VI. Symptoms: Chest Pain

  1. Pleuritic Chest Pain occurs in 95% of cases
  2. Timing: Abrupt onset over 5-10 minutes, lasting for hours to days
  3. Quality: Sharp Pleuritic Chest Pain
  4. Region: Substernal Chest Pain or left precordial Chest Pain
  5. Radiation
    1. Ridge of trapezius (inferior Scapular pole) due to left phrenic nerve irritation (Very specific for Pericarditis)
    2. Neck, Jaw or Shoulder (similar to Myocardial Infarction radiation)
  6. Modifying Factors
    1. Not relieved with Nitroglycerin
    2. Pleuritic Chest Pain
      1. Provoked by Swallowing, inspiration, cough
    3. Positional
      1. Worse while lying down supine
      2. Better while sitting, leaning forward
  7. Precaution
    1. Acute Myocardial Infarction may present with positional Pleuritic Chest Pain in 16% of cases
    2. Acute Myocardial Infarction may also present with Pericarditis

VII. Signs

  1. Fever (if infectious)
    1. Fever >101.3 F (38.5 C) may suggest more significant infection (e.g. Tuberculosis, Bacterial Infection)
  2. Sinus Tachycardia
  3. Pericardial Friction Rub (pathognomonic for Pericarditis)
    1. Uncommonly heard in Pericarditis despite reported occurring in up to 85% of cases (typically transient)
    2. High-pitched scratchy, squeeking or crunch sound of walking on snow
    3. Auscultate left sternal border or mid-clavicular line at second to fourth intercostal spaces
      1. Patient leaning forward and holding breath (distinguishes from pleural rub)
    4. Unlikely to be heard if Pericardial Effusion present
  4. Distant heart sounds
  5. Tamponade signs
    1. Kussmaul's Sign
    2. Pulsus paradoxicus
    3. Jugular Venous Distention
  6. Associated Myocarditis findings
    1. See Myocarditis
    2. Children may present with more subtle findings (e.g.
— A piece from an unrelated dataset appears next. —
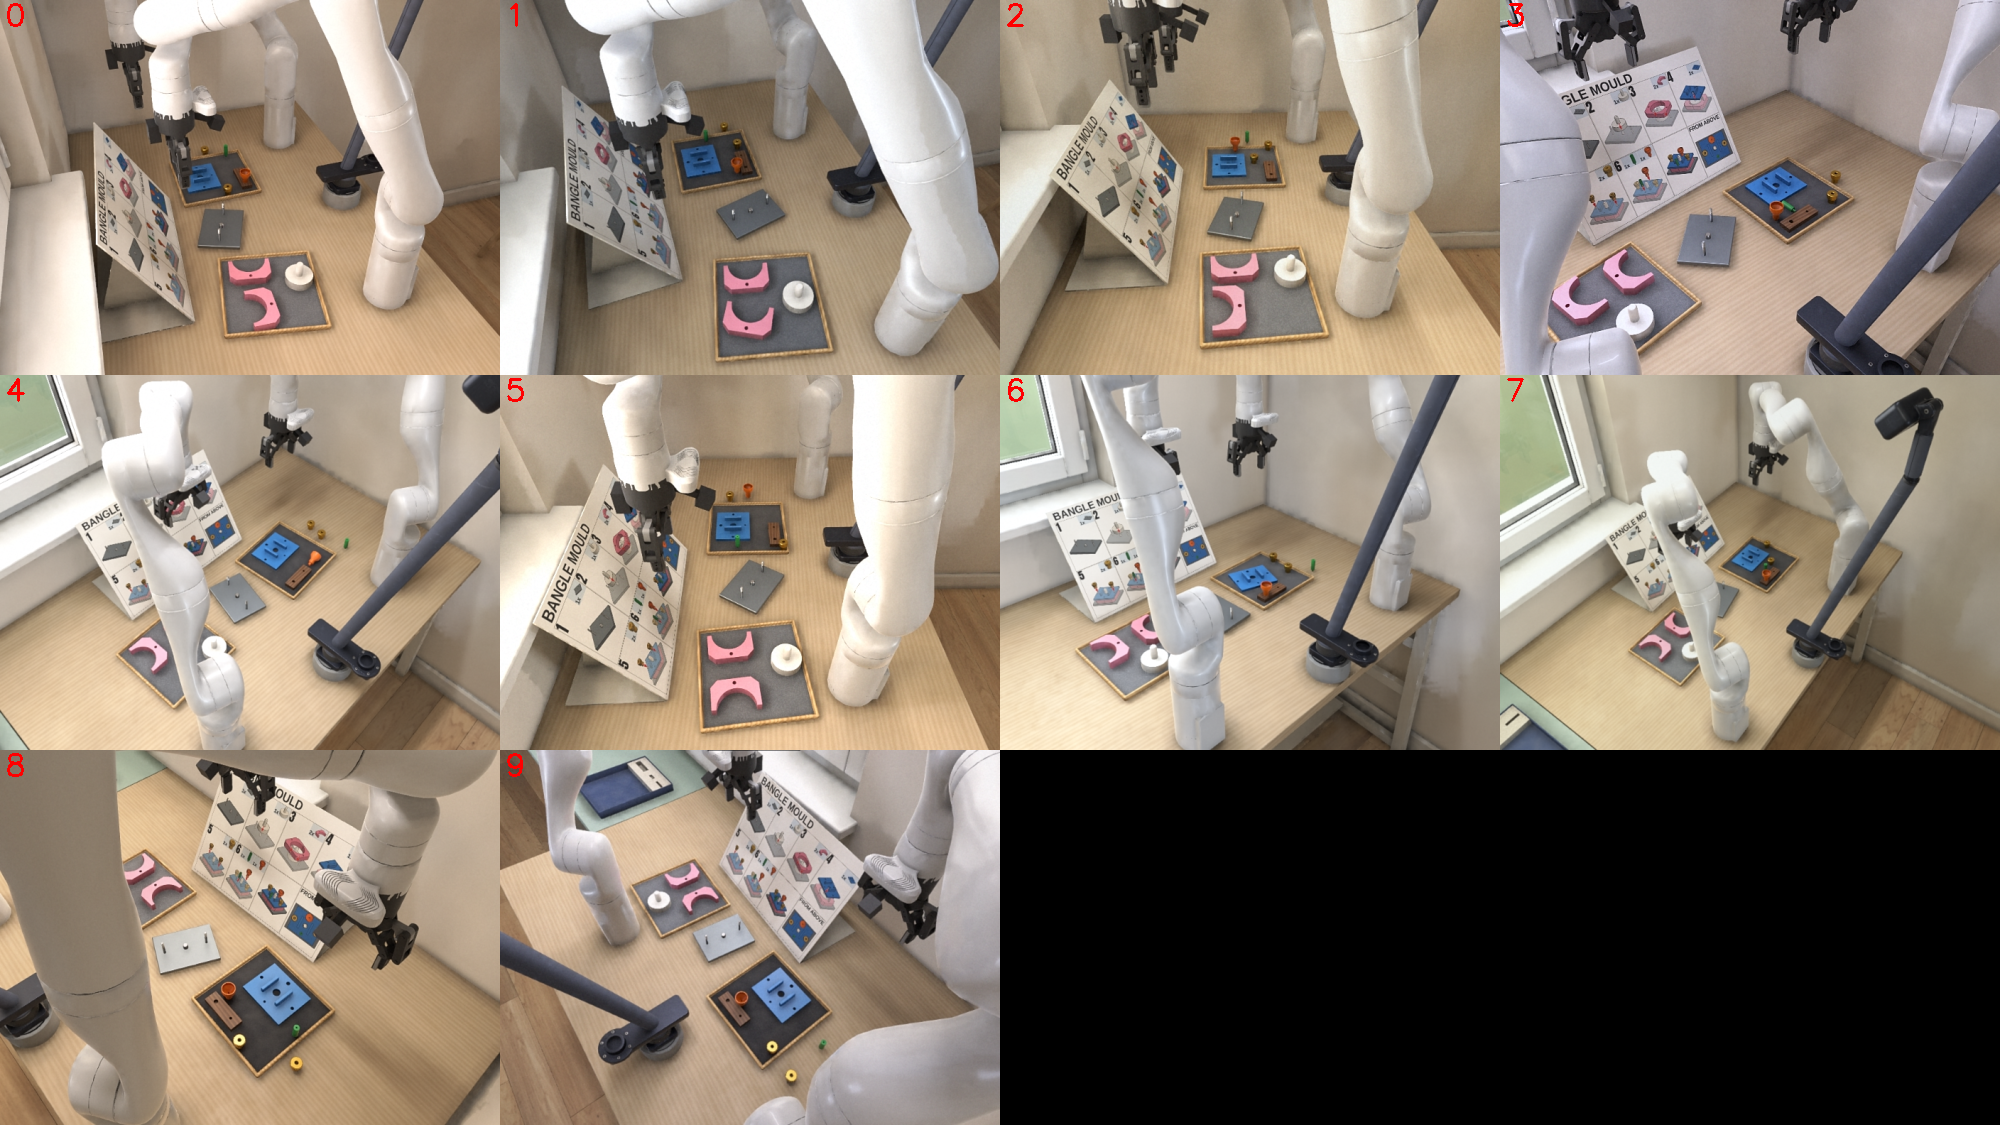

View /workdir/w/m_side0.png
Puffy Eyelids, Sinus Tachycardia)

VIII. Labs: Initial

  1. Serum Electrolytes
  2. Serum Troponin I (or other Cardiac Markers)
    1. Troponin I increased in 15-25% of cases (resolving after 7-14 days)
    2. Significant Troponin Increases are more suggestive of Myocarditis (or Acute Coronary Syndrome)
      1. Myocarditis is associated with increased risk of CHF or Arrhythmia
    3. Mild Troponin elevation may be seen with Pericarditis
      1. Mildly increased Troponin does not appear to confer overall adverse outcome in Pericarditis
  3. Acute phase reactants increased
    1. Complete Blood Count (CBC)
    2. Erythrocyte Sedimentation Rate (ESR)
    3. C-Reactive Protein (CRP)
      1. Increased in 76% of Pericarditis cases
      2. Resolves within 85% of Pericarditis cases within 2 weeks of treatment onset

IX. Labs: Indicated for Cardiac Tamponade, unknown cause, and duration >7 days

X. Diagnostics: Electrocardiogram (EKG)

  1. See EKG in Pericarditis
  2. Precaution
    1. Exclude Myocardial Infarction first
    2. Overdiagnosis and misdiagnosis of Pericarditis instead of true STEMI is most significant pitfall
  3. Obtain serial EKGs
    1. EKG in Myocardial Infarction evolves over minutes to hours
    2. EKG in Pericarditis evolves over days

XI. Imaging

  1. Chest XRay
    1. Useful in ruling out Pneumonia or Pneumothorax
    2. May identify underlying cause (e.g. Tuberculosis, Lung Cancer)
    3. Rarely diagnostic for Pericarditis
    4. Pleural Effusion in 50% of cases
    5. Enlarged cardiac silhouette (water bottle heart)
      1. Difficult to identify (Compare with old films)
      2. Present only if Pericardial Effusion >250 ml
  2. MRI chest or CT chest
    1. Consider in inconclusive cases or evaluation for purulent Pericarditis (e.g. Staphylococcus aureus)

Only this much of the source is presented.